PD EDITORIAL: Romney's rebound night
Published: Wednesday, October 3, 2012 at 3:00 a.m.
Last Modified: Thursday, October 4, 2012 at 8:42 a.m.
The best that Mitt Romney could have hoped to achieve Wednesday night was to land a few zingers, keep the discussion centered on the nation's economic troubles and get President Barack Obama to implode in his first public debate in four years. And, in the process, he needed to appear confident and presidential.
To the surprise of many, including some of those in the Obama camp, the former Massachusetts governor got just about all of that in his first face-to-face encounter with the president.

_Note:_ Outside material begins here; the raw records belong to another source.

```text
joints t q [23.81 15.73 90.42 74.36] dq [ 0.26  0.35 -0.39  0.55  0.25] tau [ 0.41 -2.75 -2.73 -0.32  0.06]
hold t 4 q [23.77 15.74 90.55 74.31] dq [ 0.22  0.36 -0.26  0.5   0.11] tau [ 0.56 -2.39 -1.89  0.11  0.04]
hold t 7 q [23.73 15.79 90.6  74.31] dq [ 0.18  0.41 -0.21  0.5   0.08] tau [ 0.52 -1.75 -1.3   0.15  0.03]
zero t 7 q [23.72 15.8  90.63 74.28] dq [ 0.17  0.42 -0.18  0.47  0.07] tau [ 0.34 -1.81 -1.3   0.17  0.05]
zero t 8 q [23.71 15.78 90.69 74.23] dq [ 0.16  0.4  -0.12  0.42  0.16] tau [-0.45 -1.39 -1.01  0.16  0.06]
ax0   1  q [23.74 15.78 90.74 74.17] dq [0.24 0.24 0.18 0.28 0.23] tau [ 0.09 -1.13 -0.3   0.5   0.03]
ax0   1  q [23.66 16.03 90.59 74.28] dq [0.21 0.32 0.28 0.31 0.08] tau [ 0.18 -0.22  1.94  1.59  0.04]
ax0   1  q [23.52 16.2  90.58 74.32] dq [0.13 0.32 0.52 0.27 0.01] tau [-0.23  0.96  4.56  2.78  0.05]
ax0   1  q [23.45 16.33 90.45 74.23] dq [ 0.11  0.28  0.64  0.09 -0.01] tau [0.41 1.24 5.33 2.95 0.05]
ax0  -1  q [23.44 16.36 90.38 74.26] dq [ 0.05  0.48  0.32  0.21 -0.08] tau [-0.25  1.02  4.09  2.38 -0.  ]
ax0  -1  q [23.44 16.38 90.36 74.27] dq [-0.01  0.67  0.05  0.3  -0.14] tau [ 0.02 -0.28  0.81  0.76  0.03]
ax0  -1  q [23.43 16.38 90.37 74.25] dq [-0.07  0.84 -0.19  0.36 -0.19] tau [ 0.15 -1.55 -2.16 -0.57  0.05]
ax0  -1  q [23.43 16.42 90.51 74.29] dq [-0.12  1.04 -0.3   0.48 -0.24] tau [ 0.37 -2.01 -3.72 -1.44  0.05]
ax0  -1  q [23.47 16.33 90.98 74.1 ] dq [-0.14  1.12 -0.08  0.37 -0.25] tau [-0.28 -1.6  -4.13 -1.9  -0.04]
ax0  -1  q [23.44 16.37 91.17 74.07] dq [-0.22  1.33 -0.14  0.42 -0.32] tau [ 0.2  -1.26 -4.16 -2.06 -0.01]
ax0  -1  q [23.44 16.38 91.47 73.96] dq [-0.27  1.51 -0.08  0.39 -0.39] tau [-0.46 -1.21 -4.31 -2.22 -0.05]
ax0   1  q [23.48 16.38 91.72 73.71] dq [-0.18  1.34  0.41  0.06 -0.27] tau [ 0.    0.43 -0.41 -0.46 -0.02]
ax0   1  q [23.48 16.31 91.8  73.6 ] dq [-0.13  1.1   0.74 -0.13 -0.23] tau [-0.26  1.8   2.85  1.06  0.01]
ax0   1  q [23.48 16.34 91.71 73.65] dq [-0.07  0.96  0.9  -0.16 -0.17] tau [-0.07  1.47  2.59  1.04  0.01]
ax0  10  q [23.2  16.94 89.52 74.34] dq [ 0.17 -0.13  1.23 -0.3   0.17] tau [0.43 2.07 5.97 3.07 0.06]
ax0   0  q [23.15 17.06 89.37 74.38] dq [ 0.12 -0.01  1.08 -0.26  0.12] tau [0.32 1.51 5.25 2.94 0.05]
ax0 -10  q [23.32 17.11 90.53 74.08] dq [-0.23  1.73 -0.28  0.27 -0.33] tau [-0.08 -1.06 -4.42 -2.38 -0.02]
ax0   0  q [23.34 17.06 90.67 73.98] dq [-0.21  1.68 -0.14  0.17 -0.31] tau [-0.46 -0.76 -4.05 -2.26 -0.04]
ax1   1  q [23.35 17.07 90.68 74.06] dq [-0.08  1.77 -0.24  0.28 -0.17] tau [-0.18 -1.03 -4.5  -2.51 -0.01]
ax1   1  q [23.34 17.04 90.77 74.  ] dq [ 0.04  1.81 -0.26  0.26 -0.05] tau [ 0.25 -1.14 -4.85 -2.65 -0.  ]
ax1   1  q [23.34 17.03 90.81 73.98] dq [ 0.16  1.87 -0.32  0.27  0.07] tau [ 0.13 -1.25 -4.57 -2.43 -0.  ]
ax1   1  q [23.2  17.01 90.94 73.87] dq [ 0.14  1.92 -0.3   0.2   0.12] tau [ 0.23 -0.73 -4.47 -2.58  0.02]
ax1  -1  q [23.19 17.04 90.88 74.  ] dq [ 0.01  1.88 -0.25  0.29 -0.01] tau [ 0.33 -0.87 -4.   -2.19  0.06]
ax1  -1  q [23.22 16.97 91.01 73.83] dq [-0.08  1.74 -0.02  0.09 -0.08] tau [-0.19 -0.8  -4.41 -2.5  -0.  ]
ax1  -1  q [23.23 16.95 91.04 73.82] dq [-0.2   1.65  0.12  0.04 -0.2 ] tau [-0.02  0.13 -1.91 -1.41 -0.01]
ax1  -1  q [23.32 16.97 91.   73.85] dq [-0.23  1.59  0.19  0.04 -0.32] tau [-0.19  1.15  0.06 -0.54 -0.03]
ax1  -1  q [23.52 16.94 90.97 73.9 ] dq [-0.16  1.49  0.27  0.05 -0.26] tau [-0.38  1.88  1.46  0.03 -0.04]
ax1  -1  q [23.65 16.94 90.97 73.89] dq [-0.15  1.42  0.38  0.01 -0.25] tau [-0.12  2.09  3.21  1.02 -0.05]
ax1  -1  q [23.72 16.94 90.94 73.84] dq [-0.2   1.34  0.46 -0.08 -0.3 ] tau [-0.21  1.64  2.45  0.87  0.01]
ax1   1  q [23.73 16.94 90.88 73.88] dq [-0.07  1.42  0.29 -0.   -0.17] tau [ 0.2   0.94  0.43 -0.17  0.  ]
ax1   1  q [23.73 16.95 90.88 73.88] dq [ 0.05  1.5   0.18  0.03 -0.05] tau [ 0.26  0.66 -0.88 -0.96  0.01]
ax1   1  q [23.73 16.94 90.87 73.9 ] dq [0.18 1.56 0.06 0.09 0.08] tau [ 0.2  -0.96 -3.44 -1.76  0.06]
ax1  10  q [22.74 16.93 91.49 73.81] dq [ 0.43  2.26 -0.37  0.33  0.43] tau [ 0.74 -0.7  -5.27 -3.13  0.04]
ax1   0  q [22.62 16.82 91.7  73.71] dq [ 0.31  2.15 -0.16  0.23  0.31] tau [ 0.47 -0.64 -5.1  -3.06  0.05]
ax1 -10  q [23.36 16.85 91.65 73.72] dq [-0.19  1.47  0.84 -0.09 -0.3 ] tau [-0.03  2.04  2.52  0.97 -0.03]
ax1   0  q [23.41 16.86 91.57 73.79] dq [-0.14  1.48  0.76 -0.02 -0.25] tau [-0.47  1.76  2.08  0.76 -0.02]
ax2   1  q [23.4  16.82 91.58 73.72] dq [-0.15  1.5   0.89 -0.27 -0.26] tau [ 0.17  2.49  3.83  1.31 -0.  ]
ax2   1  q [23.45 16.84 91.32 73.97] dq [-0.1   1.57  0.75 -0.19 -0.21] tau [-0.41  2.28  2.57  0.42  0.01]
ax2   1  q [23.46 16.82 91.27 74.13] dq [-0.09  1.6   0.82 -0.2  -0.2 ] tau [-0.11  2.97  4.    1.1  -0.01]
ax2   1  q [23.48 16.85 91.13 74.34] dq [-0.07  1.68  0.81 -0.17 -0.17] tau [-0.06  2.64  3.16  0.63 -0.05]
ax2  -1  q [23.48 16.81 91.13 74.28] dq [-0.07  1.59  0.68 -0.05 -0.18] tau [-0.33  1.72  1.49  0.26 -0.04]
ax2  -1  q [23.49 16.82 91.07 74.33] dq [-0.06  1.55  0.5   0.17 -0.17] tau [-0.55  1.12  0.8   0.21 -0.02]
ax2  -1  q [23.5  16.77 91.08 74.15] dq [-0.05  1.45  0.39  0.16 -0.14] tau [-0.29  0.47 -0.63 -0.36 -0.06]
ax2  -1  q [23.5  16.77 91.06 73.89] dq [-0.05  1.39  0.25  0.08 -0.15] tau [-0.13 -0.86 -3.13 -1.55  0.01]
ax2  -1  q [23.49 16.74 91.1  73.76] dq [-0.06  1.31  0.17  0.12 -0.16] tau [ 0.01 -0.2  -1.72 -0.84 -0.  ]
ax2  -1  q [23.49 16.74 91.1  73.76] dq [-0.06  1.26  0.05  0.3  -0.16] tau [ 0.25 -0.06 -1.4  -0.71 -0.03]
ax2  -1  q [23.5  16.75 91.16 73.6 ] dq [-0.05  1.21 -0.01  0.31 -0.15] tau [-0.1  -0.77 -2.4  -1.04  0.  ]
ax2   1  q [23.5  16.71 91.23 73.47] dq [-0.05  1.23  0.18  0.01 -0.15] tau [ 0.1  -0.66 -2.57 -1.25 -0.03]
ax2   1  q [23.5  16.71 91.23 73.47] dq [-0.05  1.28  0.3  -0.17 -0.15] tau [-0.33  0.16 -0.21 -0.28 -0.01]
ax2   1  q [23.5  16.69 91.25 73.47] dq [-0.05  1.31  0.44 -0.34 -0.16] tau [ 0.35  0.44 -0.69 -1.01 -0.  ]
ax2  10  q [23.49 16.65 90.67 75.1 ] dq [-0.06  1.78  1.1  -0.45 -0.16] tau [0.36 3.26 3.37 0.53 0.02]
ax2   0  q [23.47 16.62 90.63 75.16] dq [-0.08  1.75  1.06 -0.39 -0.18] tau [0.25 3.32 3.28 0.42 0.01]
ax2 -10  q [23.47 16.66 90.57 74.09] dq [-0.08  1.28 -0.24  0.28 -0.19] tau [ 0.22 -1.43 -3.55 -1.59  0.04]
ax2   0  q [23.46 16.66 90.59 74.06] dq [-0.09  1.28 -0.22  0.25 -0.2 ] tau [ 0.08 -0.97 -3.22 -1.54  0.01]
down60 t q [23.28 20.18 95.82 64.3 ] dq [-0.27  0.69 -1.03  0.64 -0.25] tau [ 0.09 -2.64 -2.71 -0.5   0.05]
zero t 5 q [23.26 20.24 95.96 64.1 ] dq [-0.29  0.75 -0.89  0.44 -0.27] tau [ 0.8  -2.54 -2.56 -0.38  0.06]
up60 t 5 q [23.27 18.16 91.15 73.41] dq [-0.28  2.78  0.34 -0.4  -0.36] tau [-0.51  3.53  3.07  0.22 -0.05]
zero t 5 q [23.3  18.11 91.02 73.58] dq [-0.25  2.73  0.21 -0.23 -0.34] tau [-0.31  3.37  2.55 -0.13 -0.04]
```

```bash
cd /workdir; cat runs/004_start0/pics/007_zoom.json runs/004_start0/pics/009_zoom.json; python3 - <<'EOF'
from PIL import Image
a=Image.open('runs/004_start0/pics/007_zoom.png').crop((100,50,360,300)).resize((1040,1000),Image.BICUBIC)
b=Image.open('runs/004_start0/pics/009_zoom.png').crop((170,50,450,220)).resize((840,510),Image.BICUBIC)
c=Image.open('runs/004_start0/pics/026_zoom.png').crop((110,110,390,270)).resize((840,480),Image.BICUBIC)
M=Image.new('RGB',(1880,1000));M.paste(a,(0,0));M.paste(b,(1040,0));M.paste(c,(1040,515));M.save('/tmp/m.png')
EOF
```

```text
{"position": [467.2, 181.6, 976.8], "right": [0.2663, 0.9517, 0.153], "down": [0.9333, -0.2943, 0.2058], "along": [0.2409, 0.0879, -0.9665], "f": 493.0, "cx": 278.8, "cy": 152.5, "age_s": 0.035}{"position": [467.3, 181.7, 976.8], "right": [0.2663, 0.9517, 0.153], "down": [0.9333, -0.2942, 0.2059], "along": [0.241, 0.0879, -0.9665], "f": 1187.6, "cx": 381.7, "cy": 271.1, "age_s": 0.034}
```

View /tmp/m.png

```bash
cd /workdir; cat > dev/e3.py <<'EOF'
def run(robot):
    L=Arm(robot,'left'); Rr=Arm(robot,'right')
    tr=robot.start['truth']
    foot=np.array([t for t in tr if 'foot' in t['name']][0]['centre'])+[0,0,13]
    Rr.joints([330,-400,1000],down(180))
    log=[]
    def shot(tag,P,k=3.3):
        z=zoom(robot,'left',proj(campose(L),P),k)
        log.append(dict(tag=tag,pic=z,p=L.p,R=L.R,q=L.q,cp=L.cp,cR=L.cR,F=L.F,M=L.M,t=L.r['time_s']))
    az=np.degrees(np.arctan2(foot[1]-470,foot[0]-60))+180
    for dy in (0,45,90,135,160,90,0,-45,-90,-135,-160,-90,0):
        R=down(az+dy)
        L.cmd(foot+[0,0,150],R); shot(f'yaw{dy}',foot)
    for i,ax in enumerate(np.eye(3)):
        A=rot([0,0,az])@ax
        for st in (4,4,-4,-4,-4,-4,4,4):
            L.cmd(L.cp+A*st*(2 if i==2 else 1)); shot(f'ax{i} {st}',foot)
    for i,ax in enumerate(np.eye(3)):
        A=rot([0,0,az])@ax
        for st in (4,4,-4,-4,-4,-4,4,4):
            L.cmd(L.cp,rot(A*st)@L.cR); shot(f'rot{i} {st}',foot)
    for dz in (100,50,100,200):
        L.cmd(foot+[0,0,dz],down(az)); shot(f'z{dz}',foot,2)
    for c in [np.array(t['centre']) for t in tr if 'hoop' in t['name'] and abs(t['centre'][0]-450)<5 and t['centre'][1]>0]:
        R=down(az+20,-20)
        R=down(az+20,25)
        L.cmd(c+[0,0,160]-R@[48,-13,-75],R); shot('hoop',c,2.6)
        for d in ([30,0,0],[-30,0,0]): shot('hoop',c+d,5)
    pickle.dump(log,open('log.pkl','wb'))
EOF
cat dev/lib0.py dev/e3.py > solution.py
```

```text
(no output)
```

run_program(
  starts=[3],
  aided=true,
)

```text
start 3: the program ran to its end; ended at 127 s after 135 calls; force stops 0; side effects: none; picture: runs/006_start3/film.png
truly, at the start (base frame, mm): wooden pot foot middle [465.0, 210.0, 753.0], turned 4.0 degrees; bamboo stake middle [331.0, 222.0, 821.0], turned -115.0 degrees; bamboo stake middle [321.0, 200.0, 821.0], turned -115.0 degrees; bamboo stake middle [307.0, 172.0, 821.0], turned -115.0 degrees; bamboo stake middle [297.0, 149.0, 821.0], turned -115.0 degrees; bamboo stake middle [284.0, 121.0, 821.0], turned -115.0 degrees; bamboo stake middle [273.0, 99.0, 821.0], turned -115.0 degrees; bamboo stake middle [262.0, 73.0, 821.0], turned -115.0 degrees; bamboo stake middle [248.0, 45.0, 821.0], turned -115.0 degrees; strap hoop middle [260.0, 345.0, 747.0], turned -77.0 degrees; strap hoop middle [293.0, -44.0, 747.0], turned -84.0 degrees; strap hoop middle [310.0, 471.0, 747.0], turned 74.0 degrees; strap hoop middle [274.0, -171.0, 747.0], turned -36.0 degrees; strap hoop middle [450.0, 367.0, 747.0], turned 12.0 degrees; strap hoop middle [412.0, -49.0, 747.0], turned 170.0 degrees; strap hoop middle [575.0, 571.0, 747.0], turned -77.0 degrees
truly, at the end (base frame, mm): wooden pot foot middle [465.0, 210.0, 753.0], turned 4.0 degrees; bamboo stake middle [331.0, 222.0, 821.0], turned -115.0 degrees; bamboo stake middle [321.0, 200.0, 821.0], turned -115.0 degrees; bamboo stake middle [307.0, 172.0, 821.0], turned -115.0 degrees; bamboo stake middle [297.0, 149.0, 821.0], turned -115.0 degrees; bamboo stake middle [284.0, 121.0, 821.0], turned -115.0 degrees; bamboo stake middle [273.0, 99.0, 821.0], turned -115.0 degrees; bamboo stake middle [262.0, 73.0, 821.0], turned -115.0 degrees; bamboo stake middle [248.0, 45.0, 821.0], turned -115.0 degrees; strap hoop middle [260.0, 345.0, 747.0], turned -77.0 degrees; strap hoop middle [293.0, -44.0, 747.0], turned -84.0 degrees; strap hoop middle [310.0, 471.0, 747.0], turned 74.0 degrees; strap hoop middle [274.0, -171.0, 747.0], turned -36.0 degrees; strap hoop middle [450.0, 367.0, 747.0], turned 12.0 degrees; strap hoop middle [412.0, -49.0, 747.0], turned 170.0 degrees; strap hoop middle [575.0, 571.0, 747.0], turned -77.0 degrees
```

Given that the presidential debate in Denver, the first of three, was focused on domestic policy, Romney needed little help in keeping the economy centerstage. He was effective in hammering away at key numbers such as the 23 million Americans whom he contends are out of work or have stopped looking for jobs, more than three years of unemployment in excess of 8 percent and rising health care and costs.
“Middle income families are being crushed,” he said.
He also had his share of zingers. When Obama criticized his Republican rival for defending corporate welfare including tax breaks for oil companies — “Does anybody think ExxonMobil needs some extra money when they're making money every time you go to the pump?” — Romney shot back noting the Obama administration's $90 billion subsidy of green energy companies such as the failed Solyndra. “I had a friend who said you don't just pick the winners and losers, you pick the losers,” he said.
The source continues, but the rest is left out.